What I can never figure out is why they didn't use the original poem and song, "Bread and Roses (http://www.revleft.com/vb/Bread_and_Roses)" in the film?

RED DAVE

x359594
15th August 2010, 15:16
I haven't seen Red Dawn. Are its heroes purposefully portrayed as militaristic fascists?

It's the ultimate Red Menace film. The ideological climate of the US at the time of the film's release was best expressed by Ronald Reagan when he characterized the Soviet Union as "the Evil Empire" and used that as an excuse for US proxy wars in Central America, development of the anti-missile defense system then known as the "Star Wars Defense", expansion of the nuclear arsenal, expansion of domestic spying, etc.

The premise of the movie is a Soviet invasion and occupation of the US assisted by Cuba and Nicaragua, and the story concerns a band of upright American citizens who wage guerrilla warfare against the evil occupiers.

x359594
15th August 2010, 15:22
Don't know if anyone's mentioned Ken Loach's (yeah, I know he's not Hollywood, but this film takes place in Hollywood) wonderful Bread and Roses (http://en.wikipedia.org/wiki/Bread_and_Roses_%28film%29)...

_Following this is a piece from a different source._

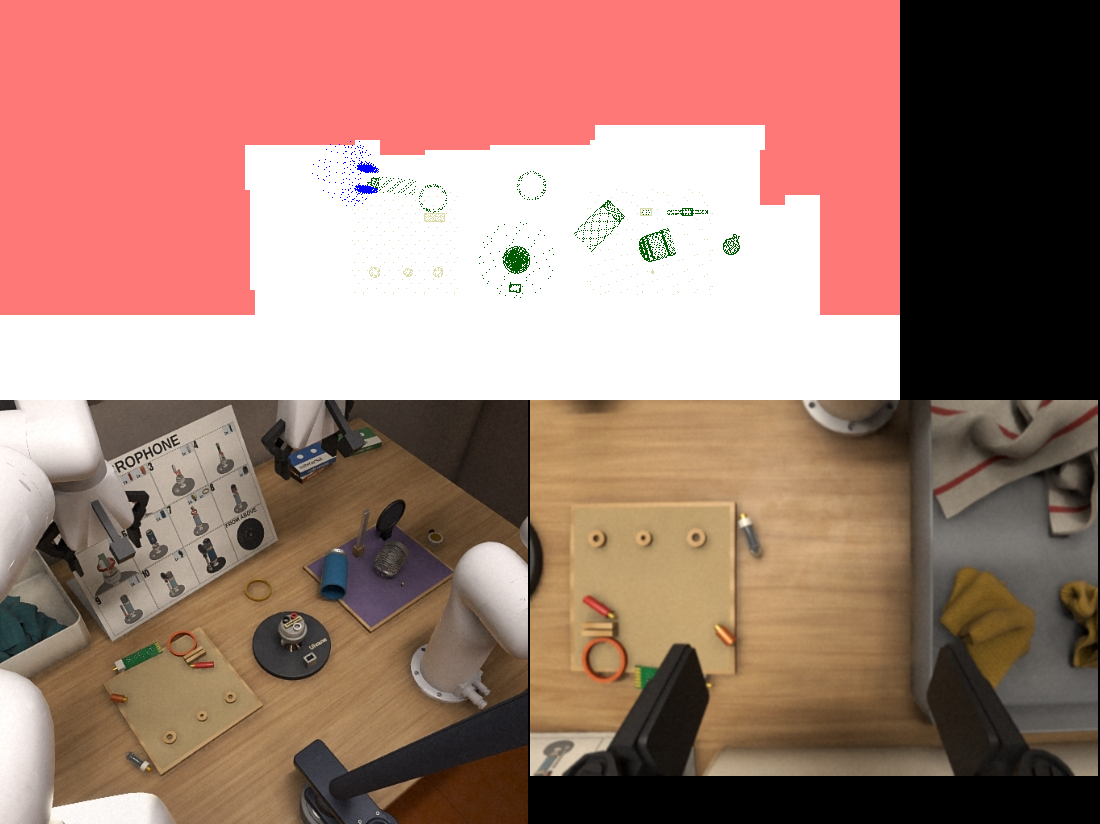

Bread and Roses is a terrific film. I guess you could call it a semi-Hollywood movie since it was made with the help of Hollywood progressives who worked for scale because they believed in the project.

Tavarisch_Mike
15th August 2010, 16:40
When it comes to Loach and exept his two master pieces Land and Freedom, The Winf that Shakes the Barley, i think Riff-Raff, Sweet Sixteen, Looking for Eric, Raining Stones and Its a Free World is his best movies.